„DEADPOOL & WOLVERINE” (Deadpool & Wolverine), USA 2024
Premiera
kinowa: 26 lipca 2024
Nie jestem znawcą komiksów, Marvela i filmów o
superbohaterach. Owszem, oglądam je od czasu do czasu i je doceniam. I pewnie
przeoczyłbym najnowszy hit „Deadpool & Wolverine”, gdyby nie trailer –
znakomity, pełen szybkiej akcji i nowatorskich pomysłów oraz towarzyszące mu
nagranie… Ale o tym potem.
W filmie dwaj superbohaterowie Deadpool (Ryan Reynolds) i
Wolverine (Hugh Jackman) muszą złączyć swoje siły w walce ze wspólnym wrogiem
Tajemniczy Mr Paradox (Matthew Macfayden) wysyła Wade’a i Logana do innej
czasoprzestrzeni zwanej Void, gdzie wszystko pożera stworzenie o nazwie Alioth.
Na miejscu obaj superbohaterowie zostają pojmani przez okrutną Cassandrę Nova
(Emma Corrin), siostrę-bliźniaczkę przywódcy X-Menów, Charlesa Xaviera.
Deadpool i Wolverine szczęśliwie ratują się ucieczką. W czasie swojej wędrówki napotykają
wariację na temat Deadpoola, niejakiego Nicepoola / Miłego Poola (w tej roli
także Reynolds) – posiadacza urokliwego Dogpoola. Spotykają także całą grupę
nieco zapomnianych superbohaterów: Elektrę (Jennifer Garner), Blade’a (Wesley
Snipes), Gampita (Channing Tatum) oraz Johnny’ego Storma (Chris Evans).
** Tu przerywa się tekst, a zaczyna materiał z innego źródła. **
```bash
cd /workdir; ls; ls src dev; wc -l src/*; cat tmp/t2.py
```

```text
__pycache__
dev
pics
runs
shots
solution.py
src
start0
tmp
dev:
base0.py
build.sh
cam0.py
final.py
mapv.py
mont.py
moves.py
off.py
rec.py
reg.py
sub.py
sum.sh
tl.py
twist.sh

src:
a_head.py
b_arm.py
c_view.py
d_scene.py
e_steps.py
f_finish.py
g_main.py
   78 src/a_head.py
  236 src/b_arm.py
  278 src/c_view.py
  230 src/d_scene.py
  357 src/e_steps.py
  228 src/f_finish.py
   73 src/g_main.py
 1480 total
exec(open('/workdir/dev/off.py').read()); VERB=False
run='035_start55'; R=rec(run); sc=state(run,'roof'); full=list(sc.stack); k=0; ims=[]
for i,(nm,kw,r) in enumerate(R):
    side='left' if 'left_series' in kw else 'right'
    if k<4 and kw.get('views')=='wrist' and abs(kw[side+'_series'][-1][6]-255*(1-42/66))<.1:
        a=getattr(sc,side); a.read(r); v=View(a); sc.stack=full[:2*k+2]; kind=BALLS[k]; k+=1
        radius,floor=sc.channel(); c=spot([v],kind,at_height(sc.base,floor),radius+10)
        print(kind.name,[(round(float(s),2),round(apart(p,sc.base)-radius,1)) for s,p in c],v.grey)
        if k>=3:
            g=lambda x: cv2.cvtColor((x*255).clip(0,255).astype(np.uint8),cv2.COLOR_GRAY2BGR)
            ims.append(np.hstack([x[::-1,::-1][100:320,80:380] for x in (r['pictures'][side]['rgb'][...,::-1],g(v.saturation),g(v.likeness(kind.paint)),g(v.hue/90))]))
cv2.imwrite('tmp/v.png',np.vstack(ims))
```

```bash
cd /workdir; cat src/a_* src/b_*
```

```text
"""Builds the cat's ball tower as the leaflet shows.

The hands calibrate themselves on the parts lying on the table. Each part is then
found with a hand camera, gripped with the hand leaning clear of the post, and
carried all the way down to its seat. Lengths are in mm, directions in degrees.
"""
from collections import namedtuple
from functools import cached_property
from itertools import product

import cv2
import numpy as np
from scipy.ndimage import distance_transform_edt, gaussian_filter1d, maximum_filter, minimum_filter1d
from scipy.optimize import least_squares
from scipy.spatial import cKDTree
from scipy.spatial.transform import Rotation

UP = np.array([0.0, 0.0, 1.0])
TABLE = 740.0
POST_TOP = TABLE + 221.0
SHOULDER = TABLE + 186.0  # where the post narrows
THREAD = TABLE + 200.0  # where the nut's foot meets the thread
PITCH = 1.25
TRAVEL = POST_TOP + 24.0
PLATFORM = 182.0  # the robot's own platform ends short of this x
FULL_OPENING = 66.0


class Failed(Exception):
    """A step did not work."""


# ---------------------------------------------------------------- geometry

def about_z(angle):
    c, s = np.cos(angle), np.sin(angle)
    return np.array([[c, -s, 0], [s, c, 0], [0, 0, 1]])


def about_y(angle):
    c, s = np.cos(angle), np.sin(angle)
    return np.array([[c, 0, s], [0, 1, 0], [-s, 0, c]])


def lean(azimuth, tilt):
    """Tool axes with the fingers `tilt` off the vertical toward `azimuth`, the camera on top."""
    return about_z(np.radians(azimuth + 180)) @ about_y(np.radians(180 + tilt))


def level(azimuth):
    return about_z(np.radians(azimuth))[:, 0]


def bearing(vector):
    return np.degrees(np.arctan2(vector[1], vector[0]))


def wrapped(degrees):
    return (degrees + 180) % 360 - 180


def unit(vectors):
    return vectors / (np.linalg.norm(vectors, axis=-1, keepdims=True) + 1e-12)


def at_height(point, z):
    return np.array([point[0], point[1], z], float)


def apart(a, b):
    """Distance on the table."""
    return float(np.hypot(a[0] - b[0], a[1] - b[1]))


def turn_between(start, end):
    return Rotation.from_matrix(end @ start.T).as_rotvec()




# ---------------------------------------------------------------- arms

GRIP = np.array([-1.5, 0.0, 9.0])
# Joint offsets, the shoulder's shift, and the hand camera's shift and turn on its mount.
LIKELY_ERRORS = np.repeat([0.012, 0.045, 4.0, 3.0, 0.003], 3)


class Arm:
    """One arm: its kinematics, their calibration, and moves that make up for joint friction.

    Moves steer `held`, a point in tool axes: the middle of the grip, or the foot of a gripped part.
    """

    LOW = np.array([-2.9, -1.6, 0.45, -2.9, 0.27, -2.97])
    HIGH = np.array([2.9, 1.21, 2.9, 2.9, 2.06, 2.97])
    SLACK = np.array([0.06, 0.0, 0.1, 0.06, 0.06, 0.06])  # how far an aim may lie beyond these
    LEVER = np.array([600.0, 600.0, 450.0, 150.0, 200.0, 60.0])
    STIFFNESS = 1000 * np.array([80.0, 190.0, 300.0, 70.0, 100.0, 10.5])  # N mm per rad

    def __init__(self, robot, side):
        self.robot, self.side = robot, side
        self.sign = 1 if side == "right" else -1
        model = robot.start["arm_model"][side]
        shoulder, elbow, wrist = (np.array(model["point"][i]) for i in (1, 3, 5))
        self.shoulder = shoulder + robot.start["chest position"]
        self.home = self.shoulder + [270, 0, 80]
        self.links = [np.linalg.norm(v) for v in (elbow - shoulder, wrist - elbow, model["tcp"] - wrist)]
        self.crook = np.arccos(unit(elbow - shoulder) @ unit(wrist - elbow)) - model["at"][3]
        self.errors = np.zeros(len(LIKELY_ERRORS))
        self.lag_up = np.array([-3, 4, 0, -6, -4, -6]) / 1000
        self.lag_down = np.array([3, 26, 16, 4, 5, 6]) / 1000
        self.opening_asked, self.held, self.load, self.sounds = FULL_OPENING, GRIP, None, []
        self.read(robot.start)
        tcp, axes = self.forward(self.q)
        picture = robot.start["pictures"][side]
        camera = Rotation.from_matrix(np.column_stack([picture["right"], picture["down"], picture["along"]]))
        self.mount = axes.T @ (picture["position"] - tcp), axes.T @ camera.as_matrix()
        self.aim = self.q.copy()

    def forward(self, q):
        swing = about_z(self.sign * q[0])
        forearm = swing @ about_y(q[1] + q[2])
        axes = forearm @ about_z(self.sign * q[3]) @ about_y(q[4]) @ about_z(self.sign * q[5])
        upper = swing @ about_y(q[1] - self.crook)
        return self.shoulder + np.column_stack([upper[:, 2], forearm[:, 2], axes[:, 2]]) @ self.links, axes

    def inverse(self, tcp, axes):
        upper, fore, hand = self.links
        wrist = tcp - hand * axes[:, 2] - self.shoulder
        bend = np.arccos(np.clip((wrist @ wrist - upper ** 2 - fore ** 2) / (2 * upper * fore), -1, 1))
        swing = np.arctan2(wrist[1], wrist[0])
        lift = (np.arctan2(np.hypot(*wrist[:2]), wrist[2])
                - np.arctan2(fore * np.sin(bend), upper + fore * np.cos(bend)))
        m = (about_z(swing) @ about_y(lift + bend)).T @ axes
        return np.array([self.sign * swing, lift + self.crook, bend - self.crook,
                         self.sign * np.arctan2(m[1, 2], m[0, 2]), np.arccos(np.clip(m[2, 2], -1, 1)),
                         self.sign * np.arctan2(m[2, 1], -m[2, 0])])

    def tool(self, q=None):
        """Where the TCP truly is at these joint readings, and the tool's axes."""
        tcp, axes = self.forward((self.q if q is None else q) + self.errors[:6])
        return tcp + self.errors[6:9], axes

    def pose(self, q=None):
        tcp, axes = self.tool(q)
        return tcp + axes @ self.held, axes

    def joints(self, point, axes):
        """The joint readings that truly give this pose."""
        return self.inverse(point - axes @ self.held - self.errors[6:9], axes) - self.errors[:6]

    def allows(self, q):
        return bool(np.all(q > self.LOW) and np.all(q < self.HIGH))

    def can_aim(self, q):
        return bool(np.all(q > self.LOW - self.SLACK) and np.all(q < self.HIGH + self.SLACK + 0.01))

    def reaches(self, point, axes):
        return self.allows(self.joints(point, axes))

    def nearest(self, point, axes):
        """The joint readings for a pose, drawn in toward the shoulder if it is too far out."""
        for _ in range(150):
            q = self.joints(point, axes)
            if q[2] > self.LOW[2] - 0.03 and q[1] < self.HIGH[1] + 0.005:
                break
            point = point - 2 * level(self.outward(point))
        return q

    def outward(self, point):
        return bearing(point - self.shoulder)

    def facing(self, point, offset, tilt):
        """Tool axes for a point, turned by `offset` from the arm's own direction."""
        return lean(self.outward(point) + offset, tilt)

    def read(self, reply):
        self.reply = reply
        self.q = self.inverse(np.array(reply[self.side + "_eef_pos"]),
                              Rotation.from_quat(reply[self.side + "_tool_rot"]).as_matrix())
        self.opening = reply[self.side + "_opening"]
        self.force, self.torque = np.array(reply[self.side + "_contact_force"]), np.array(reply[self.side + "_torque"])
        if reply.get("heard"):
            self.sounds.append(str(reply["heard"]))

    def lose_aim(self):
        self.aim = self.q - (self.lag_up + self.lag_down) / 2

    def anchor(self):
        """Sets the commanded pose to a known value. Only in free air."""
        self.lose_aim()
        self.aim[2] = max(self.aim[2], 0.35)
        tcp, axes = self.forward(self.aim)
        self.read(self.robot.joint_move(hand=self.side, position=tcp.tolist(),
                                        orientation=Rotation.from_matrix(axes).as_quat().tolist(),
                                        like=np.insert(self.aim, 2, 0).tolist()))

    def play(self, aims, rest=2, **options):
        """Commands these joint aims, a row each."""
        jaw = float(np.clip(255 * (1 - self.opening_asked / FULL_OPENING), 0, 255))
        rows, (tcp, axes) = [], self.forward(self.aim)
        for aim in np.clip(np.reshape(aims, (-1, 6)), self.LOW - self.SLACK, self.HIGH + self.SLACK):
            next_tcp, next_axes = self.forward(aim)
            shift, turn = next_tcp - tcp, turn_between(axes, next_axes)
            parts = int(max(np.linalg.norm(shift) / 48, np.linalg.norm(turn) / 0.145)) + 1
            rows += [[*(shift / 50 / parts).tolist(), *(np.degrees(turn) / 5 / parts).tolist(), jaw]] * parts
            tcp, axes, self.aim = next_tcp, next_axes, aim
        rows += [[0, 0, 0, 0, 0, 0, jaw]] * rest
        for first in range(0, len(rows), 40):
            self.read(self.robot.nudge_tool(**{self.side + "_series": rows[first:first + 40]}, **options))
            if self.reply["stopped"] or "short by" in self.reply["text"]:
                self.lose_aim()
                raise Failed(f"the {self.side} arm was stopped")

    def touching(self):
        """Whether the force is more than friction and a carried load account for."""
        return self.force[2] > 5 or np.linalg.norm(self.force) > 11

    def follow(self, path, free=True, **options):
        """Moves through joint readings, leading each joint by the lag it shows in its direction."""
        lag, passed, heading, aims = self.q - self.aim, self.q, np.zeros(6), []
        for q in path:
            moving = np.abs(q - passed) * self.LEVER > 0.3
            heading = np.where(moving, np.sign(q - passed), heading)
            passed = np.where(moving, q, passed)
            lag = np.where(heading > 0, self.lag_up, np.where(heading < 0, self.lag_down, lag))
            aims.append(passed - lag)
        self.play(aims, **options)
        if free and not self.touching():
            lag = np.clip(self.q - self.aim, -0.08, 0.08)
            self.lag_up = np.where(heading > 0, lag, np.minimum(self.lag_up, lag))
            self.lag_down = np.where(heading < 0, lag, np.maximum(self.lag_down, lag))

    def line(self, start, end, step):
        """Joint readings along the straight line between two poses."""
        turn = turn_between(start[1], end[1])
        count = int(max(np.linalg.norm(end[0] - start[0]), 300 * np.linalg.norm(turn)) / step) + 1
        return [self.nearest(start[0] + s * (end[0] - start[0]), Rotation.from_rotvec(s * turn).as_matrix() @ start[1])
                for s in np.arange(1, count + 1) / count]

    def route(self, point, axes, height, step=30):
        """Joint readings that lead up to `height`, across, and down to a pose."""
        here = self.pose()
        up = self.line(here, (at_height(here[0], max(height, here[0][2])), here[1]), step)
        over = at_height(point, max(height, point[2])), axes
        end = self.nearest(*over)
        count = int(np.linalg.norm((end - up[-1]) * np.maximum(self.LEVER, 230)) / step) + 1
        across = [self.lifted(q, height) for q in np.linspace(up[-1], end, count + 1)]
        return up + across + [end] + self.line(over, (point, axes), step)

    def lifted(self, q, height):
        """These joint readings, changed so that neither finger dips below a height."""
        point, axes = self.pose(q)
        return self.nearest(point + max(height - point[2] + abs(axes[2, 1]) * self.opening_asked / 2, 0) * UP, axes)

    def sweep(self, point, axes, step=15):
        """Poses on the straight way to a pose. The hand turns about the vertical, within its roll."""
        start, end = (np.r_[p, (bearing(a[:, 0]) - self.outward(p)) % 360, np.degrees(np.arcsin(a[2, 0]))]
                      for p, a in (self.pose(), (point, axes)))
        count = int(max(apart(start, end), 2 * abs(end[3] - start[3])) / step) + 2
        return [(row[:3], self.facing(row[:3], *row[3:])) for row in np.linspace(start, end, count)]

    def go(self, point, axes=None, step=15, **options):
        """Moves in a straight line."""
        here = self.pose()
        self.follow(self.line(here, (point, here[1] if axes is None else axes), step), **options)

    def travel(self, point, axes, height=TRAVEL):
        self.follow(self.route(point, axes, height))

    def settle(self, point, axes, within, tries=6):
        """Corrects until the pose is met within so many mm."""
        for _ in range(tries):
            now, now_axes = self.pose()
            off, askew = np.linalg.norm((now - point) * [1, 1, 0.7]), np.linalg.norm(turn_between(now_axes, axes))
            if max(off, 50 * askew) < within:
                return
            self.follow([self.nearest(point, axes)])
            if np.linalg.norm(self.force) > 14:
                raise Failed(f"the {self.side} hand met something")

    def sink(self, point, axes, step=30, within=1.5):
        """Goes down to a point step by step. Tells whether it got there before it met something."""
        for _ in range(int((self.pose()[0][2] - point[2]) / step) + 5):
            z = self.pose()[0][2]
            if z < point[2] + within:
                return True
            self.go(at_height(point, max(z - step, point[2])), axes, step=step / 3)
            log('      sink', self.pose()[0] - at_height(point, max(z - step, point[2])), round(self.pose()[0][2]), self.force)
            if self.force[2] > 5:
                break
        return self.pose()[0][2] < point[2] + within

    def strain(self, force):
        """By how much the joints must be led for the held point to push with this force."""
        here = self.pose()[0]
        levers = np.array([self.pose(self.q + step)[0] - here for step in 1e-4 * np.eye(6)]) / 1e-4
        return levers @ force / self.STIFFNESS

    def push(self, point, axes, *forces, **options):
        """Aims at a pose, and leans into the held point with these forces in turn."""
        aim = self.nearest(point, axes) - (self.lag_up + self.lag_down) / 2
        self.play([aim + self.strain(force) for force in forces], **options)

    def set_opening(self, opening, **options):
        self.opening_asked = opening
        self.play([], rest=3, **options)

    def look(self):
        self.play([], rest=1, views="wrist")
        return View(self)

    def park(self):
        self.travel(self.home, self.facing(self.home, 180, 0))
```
Dochodzi też do bitwy różnych wcieleń Deadpoola z głównymi bohaterami, a
wszystko to przy dźwiękach hitu mojego życia – „Like a Prayer” Madonny,
nagranie wykorzystane też zostało w trailerze filmu, co dało piosence Madonny
nowe życie po 35 latach.
Deadpoolowi i Wolverine’owi udaje się zniszczyć Time Ripper
i ocalić ziemską cywilizację. Wszystko kończy się dobrze – w imię dozgonnej
przyjaźni i solidarności.
W filmie pojawia się wiele niewybrednych żartów, niektóre z
nich wywoływały pąs nawet na moim licu. W produkcji wprost roi się od aluzji do
współczesnej popkultury, innych produkcji Marvela i kondycji współczesnego
świata. Aby je wszystkie wychwycić, pewnie trzeba by obejrzeć film co najmniej
raz jeszcze.
Moim odkryciem filmu jest grająca rolę Cassandry brytyjska
aktorka Emma Corrin. Tak, wiem, grała w „The Crown” i jest bardzo uznaną
aktorką, ale ja po raz pierwszy zobaczyłem ją na dużym ekranie i to w tak
nietypowej dla siebie roli. Była znakomita. Narażę się tu pewnie fanom
Wolverine’a i Hugh Jackmana, ale dla mnie najnowsza produkcja Marvela jest
przede wszystkim filmem Ryana Reynoldsa – aktor jest świetny jako Deadpool,
jako Miły Deadpool, jego kwestie skrzą się dowcipem, a rozpoczynający film
„taniec” do piosenki „Bye Bye Bye” N’SYNC już przeszedł do historii kina.
Tak oto Kanadyjczyk i Australijczyk rozwalili kinowy system,
tworząc najgorętszy tytuł tego sezonu. Szczerze, nie podejrzewałem, że film aż
tak mi się spodoba, naprawdę świetnie się bawiłem przez dwie godziny seansu.
Oczywiście, już pojawiają się głosy, że film obraża różne społeczności i ich
uczucia – no cóż, taka jest konwencja filmów o Deadpoolu od lat i powinniśmy
być na małe szoki kulturowe przygotowani. A jeśli się nie podoba, przecież nie
trzeba oglądać.
Czy zachęcam do obejrzenia przeboju „Deadpool &
Wolverine”? Bez dwóch zdań: tak! To jeden z najlepszych tego typu filmów roku,
to ogromna doza rozrywki, a ścieżka dźwiękowa i dobrane nagrania (z „Like a
Prayer” na czele) to prawdziwy majstersztyk.